This year, I came home from school on March 3rd and Ethan’s pet hamster Nike still looked cute but was unmoving. I couldn’t believe it because Ethan’s best friend Mathias left for Home Assignment two days ago and so losing his pet too just did not look too good, timing wise. I returned to the cage several times. I called out to Nike using different voices: playful, friendly, frantic, loud, and finally, desperate(!). None worked, he was obviously dead. I enlisted the help of friends to pray for me as I picked up Ethan from his friend’s house and delivered the grim news. We also swung by Nike’s former owners because I thought Ethan was simply looking after their hamster. It was explained to me that Nike was Ethan’s and they no longer wanted him back. Praise God for mercy! Nike was totally Ethan’s and that was good as he was totally dead. Now, Ethan has a new hamster named Moopy. He’s older, white, furry, and just as cute as Nike. Mathias’ family needed a home for it so Ethan inherited him. What a blessing as Moopy now distracts and comforts Ethan and helps with the sadness of losing both Mathias and Nike. Papa God looks after even the tiniest detail of our lives.
I slept early then. If not, I would have read the email that indicated that my childhood friend had Adenoid Cystic Carcinoma (ACC) behind her left eye. The prognosis does not look very good. The survival rate is not very high in the long run. She could lose the use of her left eye. She could even not make it. Still, the news came on March 3rd. It will turn out for good. I know because they were supposed to see the doctor on the fourth but they were asked to come on the 3rd instead. The Lord had marked it again. Thank you, Papa God. You are SO GOOD. I choose to trust you.

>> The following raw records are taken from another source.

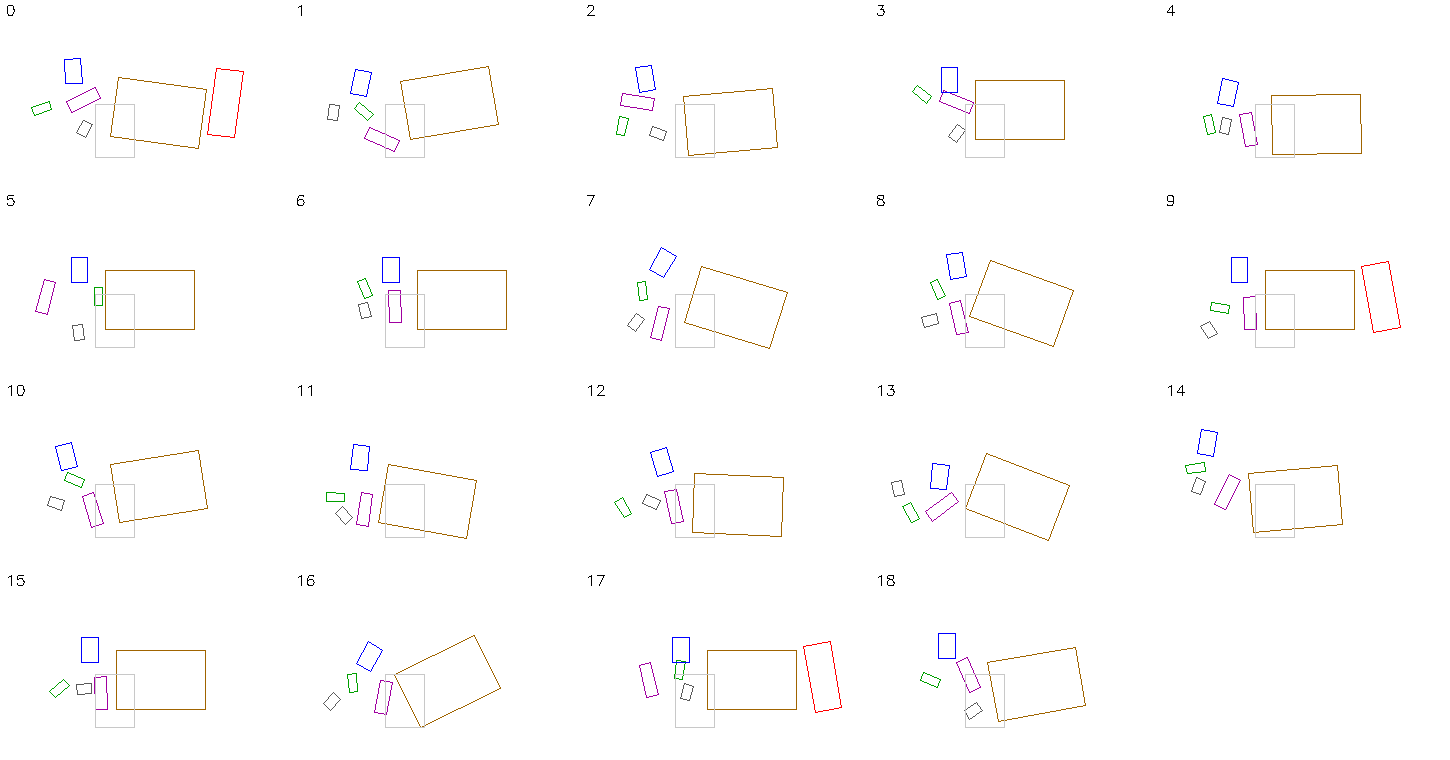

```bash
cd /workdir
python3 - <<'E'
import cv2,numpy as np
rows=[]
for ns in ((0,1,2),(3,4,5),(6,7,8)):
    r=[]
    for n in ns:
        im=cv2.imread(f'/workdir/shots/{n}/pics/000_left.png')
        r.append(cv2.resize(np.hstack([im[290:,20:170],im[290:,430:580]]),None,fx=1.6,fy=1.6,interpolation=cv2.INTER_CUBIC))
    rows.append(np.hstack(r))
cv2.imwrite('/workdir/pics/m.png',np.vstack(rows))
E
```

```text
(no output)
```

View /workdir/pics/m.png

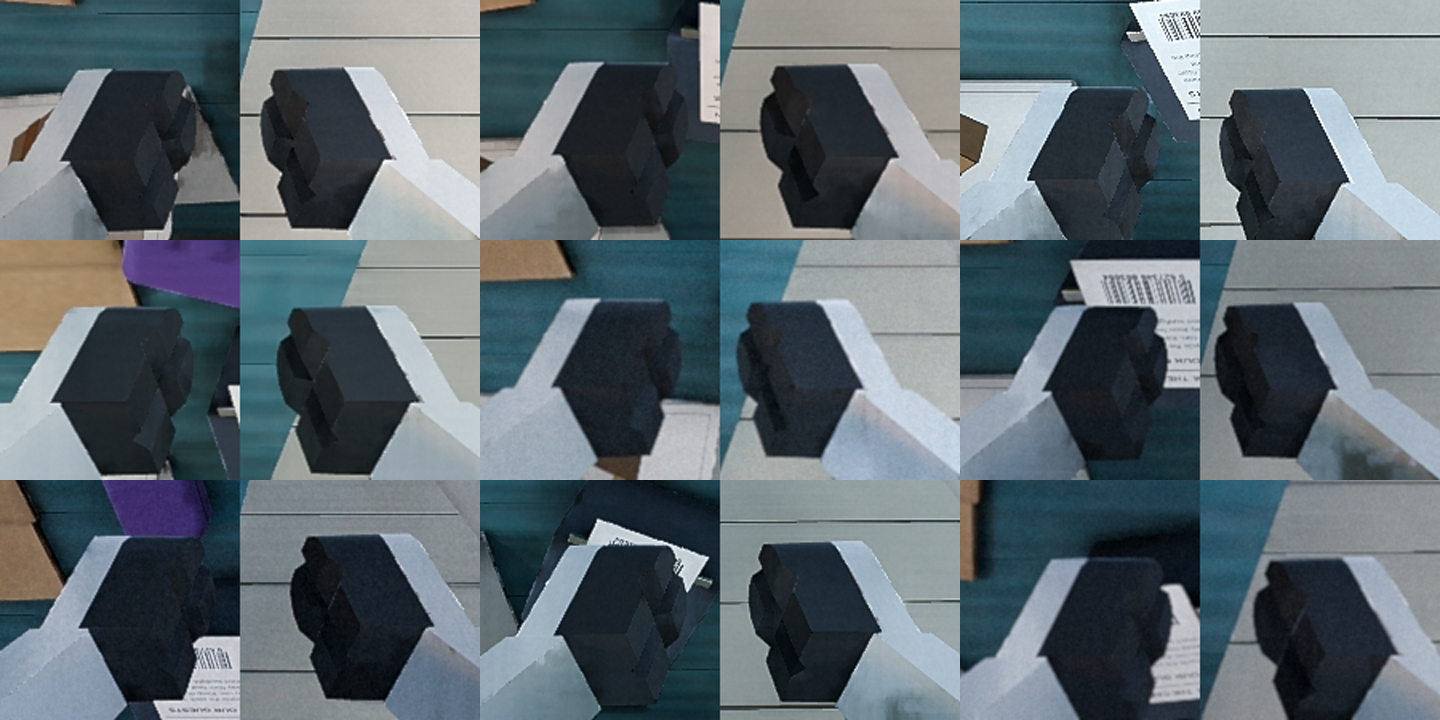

And this brings me to the last point which is the Jarots. I think if they knew the significance of March 3rd, they may not have been as anxious as they were for their daughters’ adoption paperwork. I’m sorry that I can’t elaborate any more than that. Paula wrote an excellent and compelling book about their adopted Cambodian daughters and what they had to go through to get their US citizenship. I don’t want to spoil it for you. I just know if you read “Daughters by Design,” you’ll be glad for the time you spend reading it. It’ll leave you with a heart praising God and rooting for more of what He does. It’ll encourage you and warm your heart.
Lastly, I hope you won’t take offense that the Lord has related to me this way and that this is what I believe. He probably does it differently with you and March 3rd may not mean anything to you. He’s still good and does what He wants, yes?